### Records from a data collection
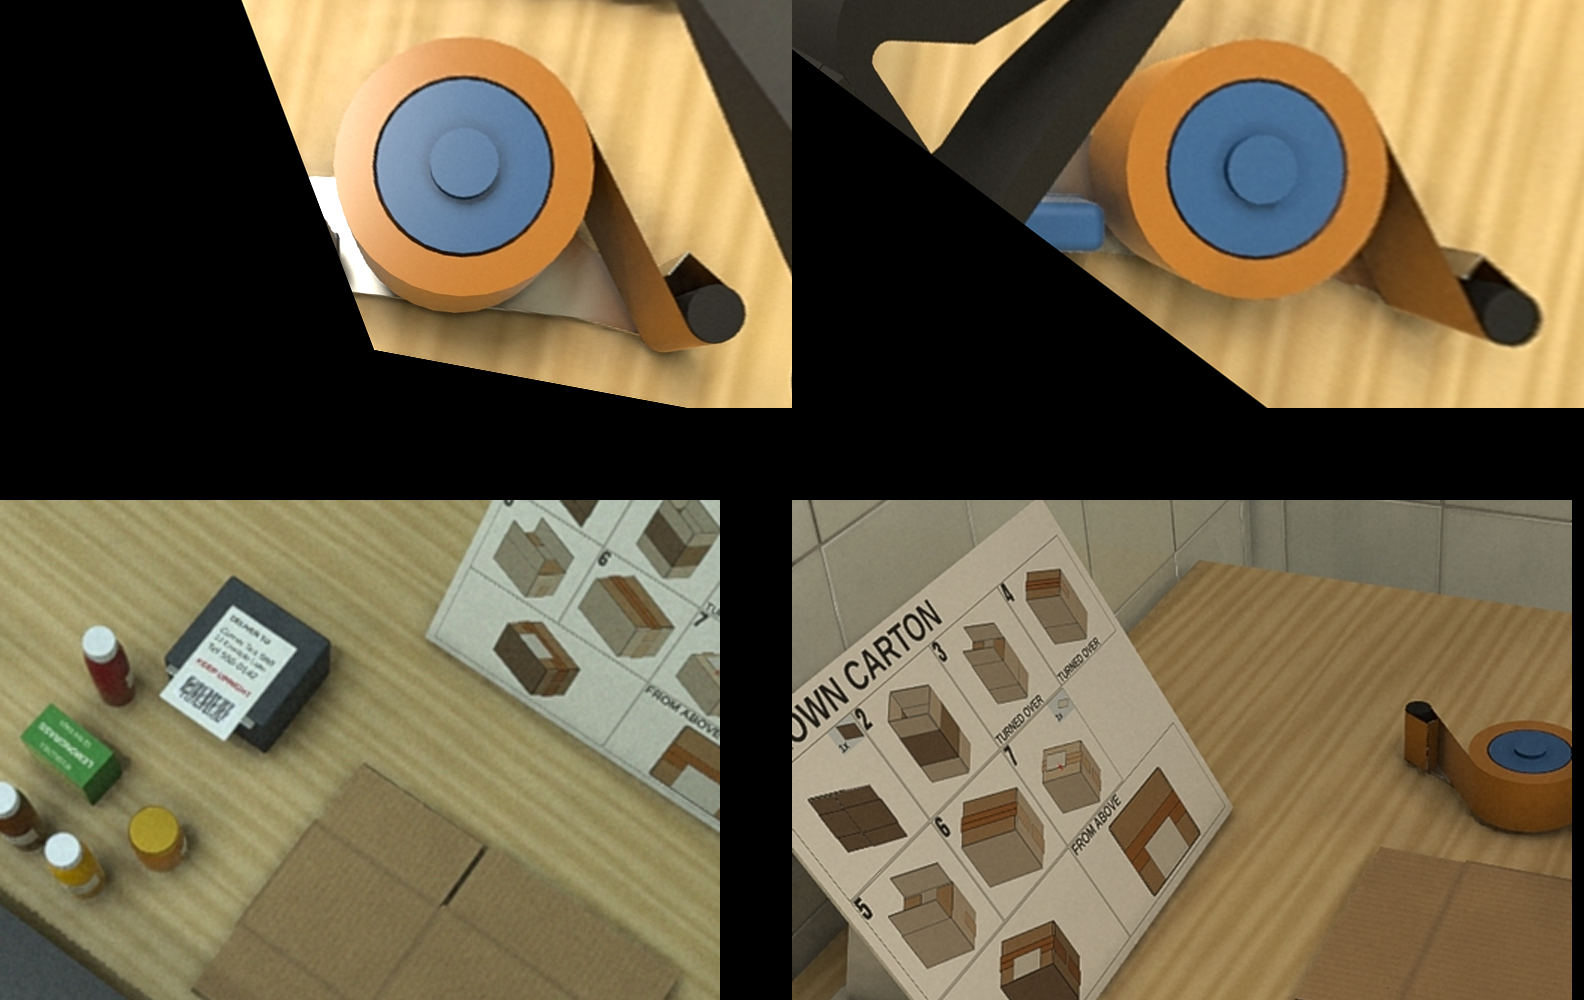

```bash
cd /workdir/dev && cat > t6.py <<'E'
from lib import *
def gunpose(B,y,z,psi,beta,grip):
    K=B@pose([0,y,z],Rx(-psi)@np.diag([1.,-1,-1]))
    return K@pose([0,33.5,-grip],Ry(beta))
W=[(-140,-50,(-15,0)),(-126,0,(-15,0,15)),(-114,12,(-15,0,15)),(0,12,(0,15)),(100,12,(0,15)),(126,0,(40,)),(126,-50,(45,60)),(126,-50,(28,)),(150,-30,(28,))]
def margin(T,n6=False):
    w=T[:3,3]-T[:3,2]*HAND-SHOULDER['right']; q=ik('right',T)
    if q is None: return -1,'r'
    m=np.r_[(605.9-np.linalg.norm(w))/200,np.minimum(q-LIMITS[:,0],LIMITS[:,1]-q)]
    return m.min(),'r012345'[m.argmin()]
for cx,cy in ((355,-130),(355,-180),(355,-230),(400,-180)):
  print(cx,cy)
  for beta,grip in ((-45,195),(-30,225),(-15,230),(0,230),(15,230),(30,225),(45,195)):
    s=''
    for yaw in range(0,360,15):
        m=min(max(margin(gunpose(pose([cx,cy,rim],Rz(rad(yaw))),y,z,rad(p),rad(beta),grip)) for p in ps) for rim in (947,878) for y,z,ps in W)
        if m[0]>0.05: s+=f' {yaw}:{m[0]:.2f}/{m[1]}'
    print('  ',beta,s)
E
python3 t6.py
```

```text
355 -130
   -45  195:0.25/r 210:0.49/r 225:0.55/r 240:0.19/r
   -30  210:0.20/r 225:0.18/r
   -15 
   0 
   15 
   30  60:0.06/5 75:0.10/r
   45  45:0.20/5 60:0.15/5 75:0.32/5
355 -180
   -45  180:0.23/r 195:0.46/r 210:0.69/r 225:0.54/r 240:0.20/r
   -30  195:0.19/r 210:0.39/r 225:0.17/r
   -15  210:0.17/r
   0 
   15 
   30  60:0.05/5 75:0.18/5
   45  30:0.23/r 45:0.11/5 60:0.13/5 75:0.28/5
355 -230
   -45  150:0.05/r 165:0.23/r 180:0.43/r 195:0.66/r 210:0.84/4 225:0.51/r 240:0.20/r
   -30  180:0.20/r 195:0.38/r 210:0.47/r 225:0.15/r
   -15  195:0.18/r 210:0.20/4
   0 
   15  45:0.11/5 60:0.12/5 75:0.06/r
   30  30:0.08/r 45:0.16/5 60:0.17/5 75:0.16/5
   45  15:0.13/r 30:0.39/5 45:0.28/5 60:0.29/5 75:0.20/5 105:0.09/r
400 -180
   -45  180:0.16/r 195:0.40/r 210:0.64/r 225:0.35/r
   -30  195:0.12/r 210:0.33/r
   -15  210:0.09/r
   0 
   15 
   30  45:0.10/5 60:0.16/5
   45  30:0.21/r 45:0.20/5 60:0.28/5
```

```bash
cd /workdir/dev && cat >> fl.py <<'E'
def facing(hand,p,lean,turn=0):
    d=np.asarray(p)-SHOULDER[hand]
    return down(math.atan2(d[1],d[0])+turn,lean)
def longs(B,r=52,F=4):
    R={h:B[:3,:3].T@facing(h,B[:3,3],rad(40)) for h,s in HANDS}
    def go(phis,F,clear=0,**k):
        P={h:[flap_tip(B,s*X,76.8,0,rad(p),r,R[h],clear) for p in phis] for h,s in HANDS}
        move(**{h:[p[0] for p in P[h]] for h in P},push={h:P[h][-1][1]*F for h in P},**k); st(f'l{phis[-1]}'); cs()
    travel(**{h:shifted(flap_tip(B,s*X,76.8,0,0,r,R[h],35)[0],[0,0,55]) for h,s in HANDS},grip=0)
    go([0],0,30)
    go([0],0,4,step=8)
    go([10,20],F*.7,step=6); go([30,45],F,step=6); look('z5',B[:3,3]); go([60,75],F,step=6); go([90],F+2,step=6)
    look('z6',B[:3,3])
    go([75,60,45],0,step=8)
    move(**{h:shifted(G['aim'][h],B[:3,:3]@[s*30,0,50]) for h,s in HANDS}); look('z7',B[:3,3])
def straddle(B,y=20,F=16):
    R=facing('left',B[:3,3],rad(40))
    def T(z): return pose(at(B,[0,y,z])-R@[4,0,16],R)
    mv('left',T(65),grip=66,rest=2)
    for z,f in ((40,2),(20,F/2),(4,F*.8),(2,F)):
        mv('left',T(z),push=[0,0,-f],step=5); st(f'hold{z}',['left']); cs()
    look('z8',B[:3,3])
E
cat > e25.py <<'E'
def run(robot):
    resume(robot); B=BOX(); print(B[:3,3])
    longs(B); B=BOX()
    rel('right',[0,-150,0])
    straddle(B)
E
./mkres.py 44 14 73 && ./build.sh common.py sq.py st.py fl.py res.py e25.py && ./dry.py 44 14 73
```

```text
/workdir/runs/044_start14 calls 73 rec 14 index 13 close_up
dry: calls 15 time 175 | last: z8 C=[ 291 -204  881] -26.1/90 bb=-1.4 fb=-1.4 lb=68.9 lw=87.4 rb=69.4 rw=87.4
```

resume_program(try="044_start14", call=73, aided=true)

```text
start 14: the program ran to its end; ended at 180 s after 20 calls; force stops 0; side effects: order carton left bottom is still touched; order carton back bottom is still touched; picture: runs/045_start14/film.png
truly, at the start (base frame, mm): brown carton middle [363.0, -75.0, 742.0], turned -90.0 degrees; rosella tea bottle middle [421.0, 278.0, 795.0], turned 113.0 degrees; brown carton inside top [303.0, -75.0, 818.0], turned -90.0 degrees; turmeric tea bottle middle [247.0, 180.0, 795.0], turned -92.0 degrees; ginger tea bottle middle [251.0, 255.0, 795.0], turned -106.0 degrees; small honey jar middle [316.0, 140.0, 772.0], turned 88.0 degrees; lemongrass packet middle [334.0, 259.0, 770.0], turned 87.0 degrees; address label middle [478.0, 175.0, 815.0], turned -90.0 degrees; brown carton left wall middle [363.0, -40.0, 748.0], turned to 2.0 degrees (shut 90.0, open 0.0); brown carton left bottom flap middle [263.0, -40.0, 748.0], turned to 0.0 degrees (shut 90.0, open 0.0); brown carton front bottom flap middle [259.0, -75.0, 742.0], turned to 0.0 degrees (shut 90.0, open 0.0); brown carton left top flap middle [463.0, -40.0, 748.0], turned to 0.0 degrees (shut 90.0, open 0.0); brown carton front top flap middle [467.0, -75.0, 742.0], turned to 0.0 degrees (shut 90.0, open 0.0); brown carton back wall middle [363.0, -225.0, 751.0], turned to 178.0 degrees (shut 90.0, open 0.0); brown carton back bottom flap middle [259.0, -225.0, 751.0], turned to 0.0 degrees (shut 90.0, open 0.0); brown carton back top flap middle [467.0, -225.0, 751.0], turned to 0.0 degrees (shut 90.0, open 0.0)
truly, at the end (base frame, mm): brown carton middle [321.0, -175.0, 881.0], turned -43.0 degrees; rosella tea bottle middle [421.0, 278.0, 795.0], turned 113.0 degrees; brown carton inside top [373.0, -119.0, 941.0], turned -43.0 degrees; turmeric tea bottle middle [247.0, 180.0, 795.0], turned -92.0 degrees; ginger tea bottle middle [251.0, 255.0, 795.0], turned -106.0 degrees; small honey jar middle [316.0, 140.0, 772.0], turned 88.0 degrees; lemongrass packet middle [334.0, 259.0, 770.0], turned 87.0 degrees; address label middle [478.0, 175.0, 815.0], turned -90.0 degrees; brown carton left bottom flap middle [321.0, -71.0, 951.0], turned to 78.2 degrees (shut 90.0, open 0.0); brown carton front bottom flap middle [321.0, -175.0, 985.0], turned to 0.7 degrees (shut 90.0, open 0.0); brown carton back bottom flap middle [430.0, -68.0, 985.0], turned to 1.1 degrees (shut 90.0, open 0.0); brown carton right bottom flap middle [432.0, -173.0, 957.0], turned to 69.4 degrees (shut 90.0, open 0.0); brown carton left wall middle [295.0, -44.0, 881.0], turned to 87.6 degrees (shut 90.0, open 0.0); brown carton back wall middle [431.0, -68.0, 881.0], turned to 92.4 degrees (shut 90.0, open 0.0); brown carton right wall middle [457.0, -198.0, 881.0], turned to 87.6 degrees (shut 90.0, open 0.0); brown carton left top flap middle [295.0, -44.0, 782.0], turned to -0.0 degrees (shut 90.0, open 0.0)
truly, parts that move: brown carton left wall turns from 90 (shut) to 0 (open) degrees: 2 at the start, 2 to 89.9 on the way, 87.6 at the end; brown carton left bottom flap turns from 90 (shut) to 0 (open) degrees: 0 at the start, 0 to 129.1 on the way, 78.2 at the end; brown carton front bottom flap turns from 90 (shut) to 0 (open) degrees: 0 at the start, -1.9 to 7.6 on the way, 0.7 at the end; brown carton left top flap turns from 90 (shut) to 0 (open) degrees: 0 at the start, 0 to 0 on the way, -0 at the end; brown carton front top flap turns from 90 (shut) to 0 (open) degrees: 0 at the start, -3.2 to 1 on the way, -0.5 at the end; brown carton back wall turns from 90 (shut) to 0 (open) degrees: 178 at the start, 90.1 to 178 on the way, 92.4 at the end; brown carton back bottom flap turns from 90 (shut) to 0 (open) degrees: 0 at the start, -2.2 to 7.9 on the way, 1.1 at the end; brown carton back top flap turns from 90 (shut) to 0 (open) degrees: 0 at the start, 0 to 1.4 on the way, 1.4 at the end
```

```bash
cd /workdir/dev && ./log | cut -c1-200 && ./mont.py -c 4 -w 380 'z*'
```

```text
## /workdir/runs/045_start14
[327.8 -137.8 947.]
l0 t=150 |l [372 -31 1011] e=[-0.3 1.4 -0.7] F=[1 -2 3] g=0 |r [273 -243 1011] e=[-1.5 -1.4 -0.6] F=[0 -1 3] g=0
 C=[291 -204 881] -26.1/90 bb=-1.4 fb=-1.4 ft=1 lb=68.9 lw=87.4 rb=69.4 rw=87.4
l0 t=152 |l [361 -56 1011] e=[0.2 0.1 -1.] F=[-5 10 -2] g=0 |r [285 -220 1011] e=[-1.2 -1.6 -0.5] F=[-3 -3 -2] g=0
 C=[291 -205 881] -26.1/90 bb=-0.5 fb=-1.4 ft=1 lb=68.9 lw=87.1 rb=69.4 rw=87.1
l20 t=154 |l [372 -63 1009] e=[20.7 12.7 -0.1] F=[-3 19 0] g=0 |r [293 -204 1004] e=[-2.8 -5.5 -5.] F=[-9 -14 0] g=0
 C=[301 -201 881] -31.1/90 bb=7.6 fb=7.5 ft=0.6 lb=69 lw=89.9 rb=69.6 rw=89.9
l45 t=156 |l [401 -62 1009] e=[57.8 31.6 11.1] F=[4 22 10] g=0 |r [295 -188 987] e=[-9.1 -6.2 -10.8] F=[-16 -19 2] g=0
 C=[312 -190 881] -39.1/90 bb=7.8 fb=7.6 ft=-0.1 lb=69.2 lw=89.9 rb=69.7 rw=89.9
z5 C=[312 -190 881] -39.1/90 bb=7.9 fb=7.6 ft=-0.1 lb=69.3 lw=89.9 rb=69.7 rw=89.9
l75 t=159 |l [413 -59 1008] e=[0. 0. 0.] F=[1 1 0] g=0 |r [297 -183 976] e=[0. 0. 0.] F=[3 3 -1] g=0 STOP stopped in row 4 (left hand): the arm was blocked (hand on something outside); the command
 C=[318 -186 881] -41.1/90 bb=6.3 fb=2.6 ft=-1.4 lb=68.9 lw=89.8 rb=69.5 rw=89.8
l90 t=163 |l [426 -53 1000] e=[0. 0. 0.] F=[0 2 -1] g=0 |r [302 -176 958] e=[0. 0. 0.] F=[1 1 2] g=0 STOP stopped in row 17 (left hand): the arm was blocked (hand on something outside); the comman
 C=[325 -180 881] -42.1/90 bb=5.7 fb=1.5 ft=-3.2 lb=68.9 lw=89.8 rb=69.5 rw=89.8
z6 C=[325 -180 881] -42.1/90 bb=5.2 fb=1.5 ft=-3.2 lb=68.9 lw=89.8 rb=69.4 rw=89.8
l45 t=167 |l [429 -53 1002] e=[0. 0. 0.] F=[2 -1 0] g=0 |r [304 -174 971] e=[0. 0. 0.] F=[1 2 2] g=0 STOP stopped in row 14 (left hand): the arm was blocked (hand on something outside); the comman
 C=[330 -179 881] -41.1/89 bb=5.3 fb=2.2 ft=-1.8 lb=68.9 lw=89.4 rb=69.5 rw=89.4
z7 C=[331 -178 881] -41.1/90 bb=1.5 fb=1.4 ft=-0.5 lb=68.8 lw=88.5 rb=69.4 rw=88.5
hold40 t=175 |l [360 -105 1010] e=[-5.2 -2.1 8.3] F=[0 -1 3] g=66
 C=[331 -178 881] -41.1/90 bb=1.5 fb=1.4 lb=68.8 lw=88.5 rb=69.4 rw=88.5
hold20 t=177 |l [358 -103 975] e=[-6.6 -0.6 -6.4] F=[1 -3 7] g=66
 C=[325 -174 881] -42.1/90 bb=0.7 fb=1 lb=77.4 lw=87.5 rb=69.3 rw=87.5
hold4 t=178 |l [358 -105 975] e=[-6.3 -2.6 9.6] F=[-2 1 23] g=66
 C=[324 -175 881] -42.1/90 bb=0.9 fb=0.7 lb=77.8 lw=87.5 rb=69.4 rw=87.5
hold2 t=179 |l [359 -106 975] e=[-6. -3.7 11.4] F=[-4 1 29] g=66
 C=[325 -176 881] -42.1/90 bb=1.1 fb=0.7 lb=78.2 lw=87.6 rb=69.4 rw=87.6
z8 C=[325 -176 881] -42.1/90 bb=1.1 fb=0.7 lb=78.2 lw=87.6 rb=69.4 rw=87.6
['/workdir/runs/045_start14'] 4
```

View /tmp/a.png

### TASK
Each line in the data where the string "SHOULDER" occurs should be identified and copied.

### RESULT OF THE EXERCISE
    w=T[:3,3]-T[:3,2]*HAND-SHOULDER['right']; q=ik('right',T)
    d=np.asarray(p)-SHOULDER[hand]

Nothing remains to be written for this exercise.